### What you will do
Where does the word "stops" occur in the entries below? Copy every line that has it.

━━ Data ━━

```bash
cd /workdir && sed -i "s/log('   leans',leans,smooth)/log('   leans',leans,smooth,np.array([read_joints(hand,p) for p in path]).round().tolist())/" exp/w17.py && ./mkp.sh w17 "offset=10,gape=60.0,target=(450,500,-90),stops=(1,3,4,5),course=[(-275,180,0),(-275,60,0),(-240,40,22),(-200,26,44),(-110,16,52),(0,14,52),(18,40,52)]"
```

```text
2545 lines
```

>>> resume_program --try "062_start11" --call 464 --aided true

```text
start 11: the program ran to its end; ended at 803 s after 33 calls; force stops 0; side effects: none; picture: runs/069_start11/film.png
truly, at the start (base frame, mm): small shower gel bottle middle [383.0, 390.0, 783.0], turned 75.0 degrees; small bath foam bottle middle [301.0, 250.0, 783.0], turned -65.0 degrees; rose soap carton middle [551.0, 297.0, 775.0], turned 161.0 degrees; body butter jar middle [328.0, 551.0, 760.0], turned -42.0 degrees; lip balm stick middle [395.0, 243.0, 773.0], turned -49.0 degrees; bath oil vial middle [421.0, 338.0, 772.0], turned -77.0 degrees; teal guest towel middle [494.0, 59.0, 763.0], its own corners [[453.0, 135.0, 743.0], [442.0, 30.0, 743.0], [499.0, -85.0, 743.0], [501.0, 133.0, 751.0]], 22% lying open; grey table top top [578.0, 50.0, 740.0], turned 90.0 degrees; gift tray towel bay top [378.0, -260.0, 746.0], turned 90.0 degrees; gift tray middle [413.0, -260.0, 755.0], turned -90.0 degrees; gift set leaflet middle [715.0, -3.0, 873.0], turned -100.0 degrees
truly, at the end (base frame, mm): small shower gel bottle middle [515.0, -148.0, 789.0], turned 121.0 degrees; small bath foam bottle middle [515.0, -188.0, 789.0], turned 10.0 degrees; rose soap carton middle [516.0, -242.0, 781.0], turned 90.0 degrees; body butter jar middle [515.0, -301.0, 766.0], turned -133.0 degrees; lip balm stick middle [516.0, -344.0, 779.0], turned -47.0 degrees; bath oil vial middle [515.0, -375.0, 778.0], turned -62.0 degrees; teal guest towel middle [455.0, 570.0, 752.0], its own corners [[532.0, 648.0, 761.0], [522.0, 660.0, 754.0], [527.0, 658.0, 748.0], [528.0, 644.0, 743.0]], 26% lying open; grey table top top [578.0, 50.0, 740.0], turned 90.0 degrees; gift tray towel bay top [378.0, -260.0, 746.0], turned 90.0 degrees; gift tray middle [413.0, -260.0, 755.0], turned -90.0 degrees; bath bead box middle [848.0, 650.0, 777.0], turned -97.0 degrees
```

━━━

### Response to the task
cd /workdir && sed -i "s/log('   leans',leans,smooth)/log('   leans',leans,smooth,np.array([read_joints(hand,p) for p in path]).round().tolist())/" exp/w17.py && ./mkp.sh w17 "offset=10,gape=60.0,target=(450,500,-90),stops=(1,3,4,5),course=[(-275,180,0),(-275,60,0),(-240,40,22),(-200,26,44),(-110,16,52),(0,14,52),(18,40,52)]"
start 11: the program ran to its end; ended at 803 s after 33 calls; force stops 0; side effects: none; picture: runs/069_start11/film.png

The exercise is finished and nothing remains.